Estate litigators arguably see more probate contests than any other type of conflict. While the details are always unique, they almost always include allegations that someone unduly influenced the decedent to change his or her will to either disinherit, or favor, a particular person. These cases also often include an allegation — which is usually contested — that the purported influencer was in a “confidential relationship” with the decedent. The frequency of such claims beg the questions (1) what exactly is a “confidential relationship,” and (2) what is the practical benefit to an objectant in establishing that one existed?
A confidential relationship is characterized as unique degree of trust and confidence between the parties, one of whom has superior knowledge, skill or expertise and is under a duty to represent the interests of the other. Some relationships are considered confidential as a matter of law, i.e., attorney-client, guardian-ward, and physician-patient, to name a few, while others will be deemed confidential as a matter of fact, based upon the details of the relationship, i.e., when one person is dependent on, and subject to the control of, another (see Matter of Satterlee, 281 AD 251 [1st Dept 1953]).

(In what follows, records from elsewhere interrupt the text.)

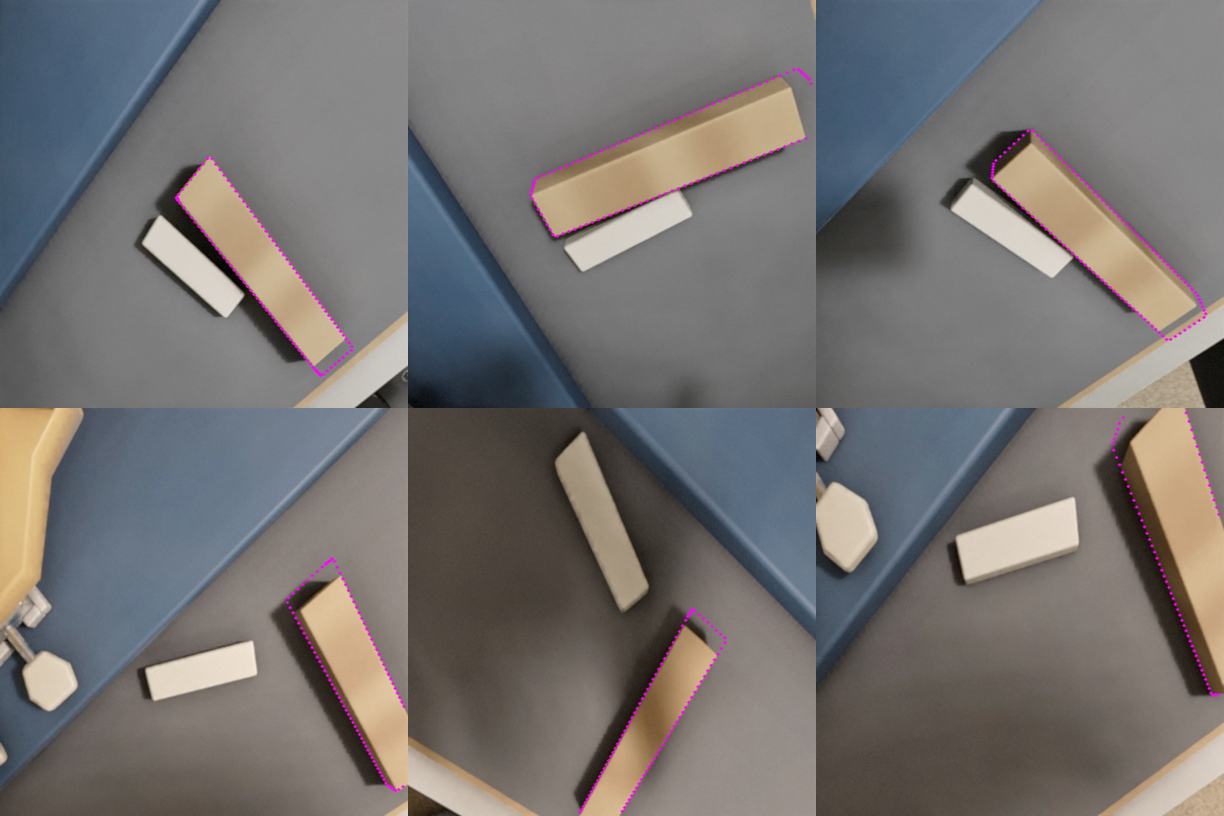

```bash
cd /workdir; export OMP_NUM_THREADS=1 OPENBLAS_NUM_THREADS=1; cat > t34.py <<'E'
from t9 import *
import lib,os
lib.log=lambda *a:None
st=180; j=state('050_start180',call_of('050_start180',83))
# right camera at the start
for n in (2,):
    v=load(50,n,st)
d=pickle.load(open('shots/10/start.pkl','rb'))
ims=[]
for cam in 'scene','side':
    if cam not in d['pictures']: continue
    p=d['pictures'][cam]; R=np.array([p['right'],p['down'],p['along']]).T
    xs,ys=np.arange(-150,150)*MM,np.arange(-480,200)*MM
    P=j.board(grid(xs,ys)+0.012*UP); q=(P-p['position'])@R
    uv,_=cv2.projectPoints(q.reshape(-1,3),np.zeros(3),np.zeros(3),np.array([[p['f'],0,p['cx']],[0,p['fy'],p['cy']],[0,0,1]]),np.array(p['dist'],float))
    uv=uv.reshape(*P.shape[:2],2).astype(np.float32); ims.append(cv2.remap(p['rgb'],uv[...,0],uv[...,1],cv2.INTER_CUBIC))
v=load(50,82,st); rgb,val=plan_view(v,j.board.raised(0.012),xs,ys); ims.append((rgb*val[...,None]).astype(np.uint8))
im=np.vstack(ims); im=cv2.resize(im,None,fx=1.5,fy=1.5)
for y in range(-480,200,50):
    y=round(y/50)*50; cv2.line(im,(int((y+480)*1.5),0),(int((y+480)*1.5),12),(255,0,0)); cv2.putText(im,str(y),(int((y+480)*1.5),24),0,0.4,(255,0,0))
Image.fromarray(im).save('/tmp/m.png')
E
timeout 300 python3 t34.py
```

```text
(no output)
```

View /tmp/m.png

In a probate contest, it always is the burden of the objectant to prove that someone perpetrated undue influence upon the testator by establishing motive, opportunity, and the actual exercise of that undue influence (Matter of Walther, 6 NY2d 49, 55 ; see Matter of Ryan, 34 AD3d 212, 213-14 [1st Dept 2006]). However, where it is established that the decedent was in a confidential relationship with the alleged influencer, and there were other “suspicious circumstances” present (such as the alleged influencer having retained the attorney-draftsman for the decedent, or having accompanied the decedent to the will execution, for example) an inference of undue influence arises. That inference requires the person in the confidential relationship to explain the circumstances surrounding the relationship between him and the decedent, and to establish by clear and convincing evidence that the subject bequest was fair and voluntary. (see Matter of Neenan, 35 AD3d 475, 476 [2d Dept 2006]; Matter of Bartel, 214 AD2d 476 [1st Dept 1995]).
As with most aspects of the law, there is an exception. Where the person in the confidential relationship also shared a close family relationship with the decedent, no inference of undue inference arises, and therefore, no explanation of a bequest in favor of that person will be required (see Matter of Walther, 6 NY2d 49 ; Matter of Zirinsky, 10 Misc 3d 1052[A] [Sur Ct, Nassau County 2005]). This is generally because “a sense of family duty is inexplicably intertwined in this relationship” (Matter of Zirinsky, 10 Misc 3d at *8-9). The exception exists despite the presence of “suspicious circumstances.” Unsurprisingly, this often leads to questions about what degree of family relationship is close enough to negate the inference.
It must be noted that the inference of undue influence that may arise as a result of a confidential relationship should not be confused with shifting the burden of proof from the objectant (see Matter of Neenan, 35 AD3d 475 [2d Dept 2006]). The burden of proving undue influence in the context of a will contest never shifts (see Matter of Bach, 133 AD2d 455, 456 [2d Dept 1987] quoting Matter of Collins, 124 AD2d 48, 54 [4th Dept 1987]). The inference just makes it a little bit easier for an objectant to satisfy that burden, and ultimately succeed in his or her case.